„Vivant“, dessen zweite Staffel im Juli debütierte, zog im August unglaubliche 15,6 Millionen einzelne Zuschauer in der gesamten Region an, wobei 15,1 Millionen davon allein aus Japan stammten. Diese nationale Zahl repräsentiert ein Viertel der 61,4 Millionen Zuschauer, die von ampd Analytics, dem Streaming-Messarm von Media Partners Asia (MPA), über japanische Video-on-Demand (VOD)-Dienste verfolgt wurden. Die Ergebnisse unterstreichen die immense Popularität des Dramas auf seinem Heimatmarkt, wie im Bericht von ampd Vision, „Vivant: A TV Broadcast Hit, Streamed“, hervorgehoben wird.
Die Serie folgt Yusuke Nogi, einem Angestellten eines japanischen Handelsunternehmens, der in eine internationale Verschwörung verwickelt wird, an der eine geheime Regierungsinformationseinheit beteiligt ist. Ihre fesselnde Erzählung, kombiniert mit einer geschickten Vertriebsstrategie, erwies sich als Erfolgsformel. Ein Schlüsselelement dieses Erfolgs war die Verfügbarkeit auf TVer, Japans kostenloser Plattform, die von Rundfunkanstalten betrieben wird und 10,2 Millionen seiner Zuschauer ausmachte. TBS stellte neue Episoden strategisch innerhalb einer Stunde nach ihrer Sonntagsausstrahlung auf TVer zur Verfügung, während die exklusive kostenpflichtige Streaming-Verfügbarkeit U-Next vorbehalten blieb. Dieser duale Ansatz schuf ein einzigartiges Sehverhalten, mit einem zweiten Höhepunkt der Zuschauerzahlen jeden Montagabend und beeindruckenden 92 % der wiederkehrenden Zuschauer, die bereits die vorherige Episode gesehen hatten.
Dieser innovative Vertrieb erschloss nicht nur neue Zielgruppen, sondern belebte auch das Interesse an der ersten Staffel. Die Zuschauerzahlen von Netflix für „Vivant“ stiegen zwischen Mai und August um mehr als das Achtfache, von 300.000 auf 2,5 Millionen, während U-Next im gleichen Zeitraum sein Publikum von 100.000 auf 2 Millionen steigerte. Bemerkenswerterweise war die Anziehungskraft der Show so stark, dass schätzungsweise jeder achte Prime Video-Abonnent und jeder zehnte Netflix-Abonnent in Japan sich dafür entschied, „Vivant“ auf der kostenlosen TVer-Plattform anzusehen und ihre kostenpflichtigen Abonnements zu umgehen.

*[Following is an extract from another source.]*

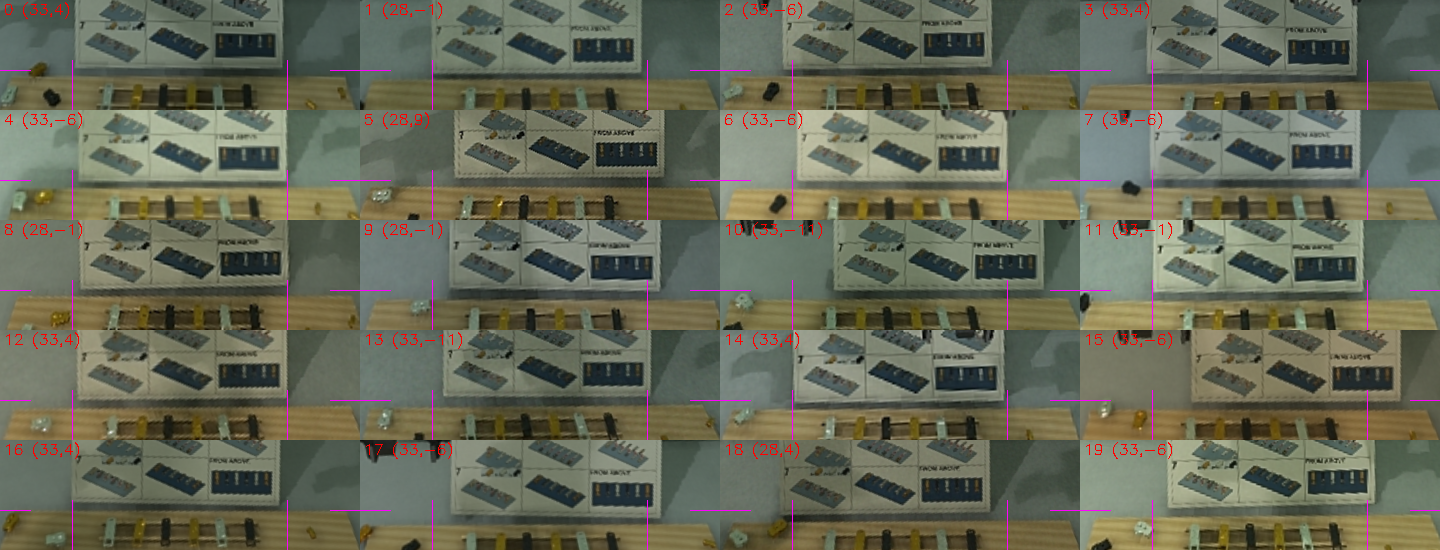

Das Phänomen erstreckte sich über traditionelle Streaming-Plattformen hinaus. „Vivant“ baute eine bedeutende Präsenz auf YouTube auf, wo verwandte Inhalte 13,2 Millionen Zuschauer anzogen – fast so viele wie die VOD-Reichweite. Dieses Engagement verteilte sich auf über 1.600 Videos von 450 Kanälen und summierte sich auf 8,8 Millionen Stunden Sehzeit. Eine von TBS produzierte Begleitserie, „Villains' Meeting Room“, erreichte ebenfalls durchschnittlich mehr als 1,3 Millionen Zuschauer pro Episode, was das expansive Ökosystem des Dramas weiter demonstriert. Sam Yousif, Geschäftsführer von ampd Analytics, betonte die vielschichtige Natur des Triumphs und erklärte: „‚Vivant‘ ist ebenso eine Vertriebsgeschichte wie eine Inhaltsgeschichte... Ein Viertel des verfolgten VOD-Publikums Japans sah ein Drama in einem einzigen Monat, und Premium-Abonnenten wechselten zu einer kostenlosen Plattform, um es zu verfolgen.“
Trotz seiner beispiellosen nationalen und regionalen Streaming-Dominanz bleibt die globale Reichweite von „Vivant“ weitgehend begrenzt. Ampd Analytics berichtete, dass etwa 97 % aller Aufrufe aus Japan stammten, ein Muster, das mit den breiteren Herausforderungen übereinstimmt, denen japanische Dramen bei der Gewinnung internationaler Zugkraft gegenüberstehen. Während koreanische Dramen durchschnittlich 4,1 Mal im Monat in den globalen Top 10 von Netflix erscheinen und japanische Animes 1,4 Mal, gelingt japanischen Dramen dieses Kunststück nur 0,3 Mal im Monat. „Vivant“ hat unbestreitbar nationale Streaming-Rekorde gebrochen und einen neuen Maßstab für japanische Serien in Asien gesetzt, aber der Weg zu einer breiteren internationalen Attraktivität bleibt eine deutliche Herausforderung.